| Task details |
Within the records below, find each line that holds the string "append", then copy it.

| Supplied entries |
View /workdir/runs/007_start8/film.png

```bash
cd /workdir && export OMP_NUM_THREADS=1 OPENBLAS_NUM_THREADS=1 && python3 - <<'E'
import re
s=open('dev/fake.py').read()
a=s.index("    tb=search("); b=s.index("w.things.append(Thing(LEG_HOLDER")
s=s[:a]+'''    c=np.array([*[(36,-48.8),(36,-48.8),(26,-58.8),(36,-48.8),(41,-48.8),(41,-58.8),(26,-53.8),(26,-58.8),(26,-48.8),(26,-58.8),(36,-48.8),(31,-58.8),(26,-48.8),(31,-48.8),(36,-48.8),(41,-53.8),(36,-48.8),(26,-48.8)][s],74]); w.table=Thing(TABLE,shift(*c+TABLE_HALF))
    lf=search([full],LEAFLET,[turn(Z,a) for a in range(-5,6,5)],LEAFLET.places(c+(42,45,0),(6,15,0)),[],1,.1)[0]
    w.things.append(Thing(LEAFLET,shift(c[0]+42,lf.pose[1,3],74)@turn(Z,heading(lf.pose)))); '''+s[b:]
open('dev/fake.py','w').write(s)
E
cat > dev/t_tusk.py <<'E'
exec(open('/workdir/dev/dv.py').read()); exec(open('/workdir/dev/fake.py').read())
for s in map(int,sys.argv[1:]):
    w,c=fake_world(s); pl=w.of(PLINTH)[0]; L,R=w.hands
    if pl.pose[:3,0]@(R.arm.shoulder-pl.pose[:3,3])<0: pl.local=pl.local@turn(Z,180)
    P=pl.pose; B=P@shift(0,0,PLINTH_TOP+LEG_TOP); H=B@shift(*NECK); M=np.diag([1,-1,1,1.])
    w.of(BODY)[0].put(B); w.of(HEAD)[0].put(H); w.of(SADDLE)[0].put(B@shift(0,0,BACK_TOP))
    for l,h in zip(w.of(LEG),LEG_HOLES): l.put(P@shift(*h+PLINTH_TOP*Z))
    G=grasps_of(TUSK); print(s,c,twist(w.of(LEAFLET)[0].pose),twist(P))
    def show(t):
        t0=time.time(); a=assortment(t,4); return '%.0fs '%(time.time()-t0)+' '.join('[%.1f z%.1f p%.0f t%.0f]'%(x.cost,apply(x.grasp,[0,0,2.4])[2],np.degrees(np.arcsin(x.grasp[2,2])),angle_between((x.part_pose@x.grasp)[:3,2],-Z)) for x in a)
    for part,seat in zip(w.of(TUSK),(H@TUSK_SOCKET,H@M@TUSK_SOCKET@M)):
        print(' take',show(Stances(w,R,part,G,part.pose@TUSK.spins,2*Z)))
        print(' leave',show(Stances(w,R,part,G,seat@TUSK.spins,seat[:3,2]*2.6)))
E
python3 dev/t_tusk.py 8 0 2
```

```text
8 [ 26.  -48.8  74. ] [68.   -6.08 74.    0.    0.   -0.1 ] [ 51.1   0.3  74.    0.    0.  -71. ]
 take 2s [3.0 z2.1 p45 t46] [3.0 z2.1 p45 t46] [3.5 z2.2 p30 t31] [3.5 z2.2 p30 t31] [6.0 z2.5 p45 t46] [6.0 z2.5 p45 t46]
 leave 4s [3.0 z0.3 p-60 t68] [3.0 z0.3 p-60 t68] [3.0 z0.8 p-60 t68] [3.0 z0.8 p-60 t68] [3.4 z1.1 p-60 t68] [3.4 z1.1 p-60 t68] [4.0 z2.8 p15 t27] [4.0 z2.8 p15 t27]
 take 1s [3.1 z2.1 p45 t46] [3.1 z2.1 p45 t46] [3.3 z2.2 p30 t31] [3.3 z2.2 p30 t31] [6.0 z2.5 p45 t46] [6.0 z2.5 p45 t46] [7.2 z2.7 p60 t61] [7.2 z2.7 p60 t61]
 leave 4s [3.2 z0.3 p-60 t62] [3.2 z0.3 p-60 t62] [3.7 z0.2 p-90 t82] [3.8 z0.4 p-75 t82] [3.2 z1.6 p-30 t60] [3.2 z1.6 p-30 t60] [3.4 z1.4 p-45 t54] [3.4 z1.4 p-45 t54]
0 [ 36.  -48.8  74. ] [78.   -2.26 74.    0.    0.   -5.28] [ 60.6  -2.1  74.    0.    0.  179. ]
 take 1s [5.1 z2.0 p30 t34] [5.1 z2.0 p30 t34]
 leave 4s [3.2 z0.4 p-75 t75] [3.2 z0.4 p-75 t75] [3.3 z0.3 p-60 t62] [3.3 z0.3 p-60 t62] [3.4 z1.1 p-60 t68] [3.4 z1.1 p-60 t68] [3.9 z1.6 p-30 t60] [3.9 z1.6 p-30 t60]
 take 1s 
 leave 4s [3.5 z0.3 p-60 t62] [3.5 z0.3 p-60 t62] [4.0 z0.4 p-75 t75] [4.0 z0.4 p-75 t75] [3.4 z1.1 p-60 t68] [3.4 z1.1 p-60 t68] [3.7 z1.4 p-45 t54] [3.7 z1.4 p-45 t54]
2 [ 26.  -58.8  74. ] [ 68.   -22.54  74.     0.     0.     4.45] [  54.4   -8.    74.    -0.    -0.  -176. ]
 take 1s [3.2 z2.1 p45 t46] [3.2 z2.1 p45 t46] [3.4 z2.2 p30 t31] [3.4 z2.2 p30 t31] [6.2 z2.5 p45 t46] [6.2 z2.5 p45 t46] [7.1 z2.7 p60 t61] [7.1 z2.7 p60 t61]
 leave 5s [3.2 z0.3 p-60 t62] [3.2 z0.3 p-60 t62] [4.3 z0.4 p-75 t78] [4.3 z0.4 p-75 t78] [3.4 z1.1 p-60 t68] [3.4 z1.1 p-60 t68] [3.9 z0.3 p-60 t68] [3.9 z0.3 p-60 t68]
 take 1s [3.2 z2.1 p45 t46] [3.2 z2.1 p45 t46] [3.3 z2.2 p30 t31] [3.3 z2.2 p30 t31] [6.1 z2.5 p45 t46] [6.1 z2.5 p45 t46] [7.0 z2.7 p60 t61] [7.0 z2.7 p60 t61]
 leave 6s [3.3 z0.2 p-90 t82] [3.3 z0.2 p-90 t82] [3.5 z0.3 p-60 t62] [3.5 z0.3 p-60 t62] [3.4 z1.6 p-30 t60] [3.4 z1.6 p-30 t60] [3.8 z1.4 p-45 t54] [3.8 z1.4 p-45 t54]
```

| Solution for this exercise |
a=s.index("    tb=search("); b=s.index("w.things.append(Thing(LEG_HOLDER")
    w.things.append(Thing(LEAFLET,shift(c[0]+42,lf.pose[1,3],74)@turn(Z,heading(lf.pose)))); '''+s[b:]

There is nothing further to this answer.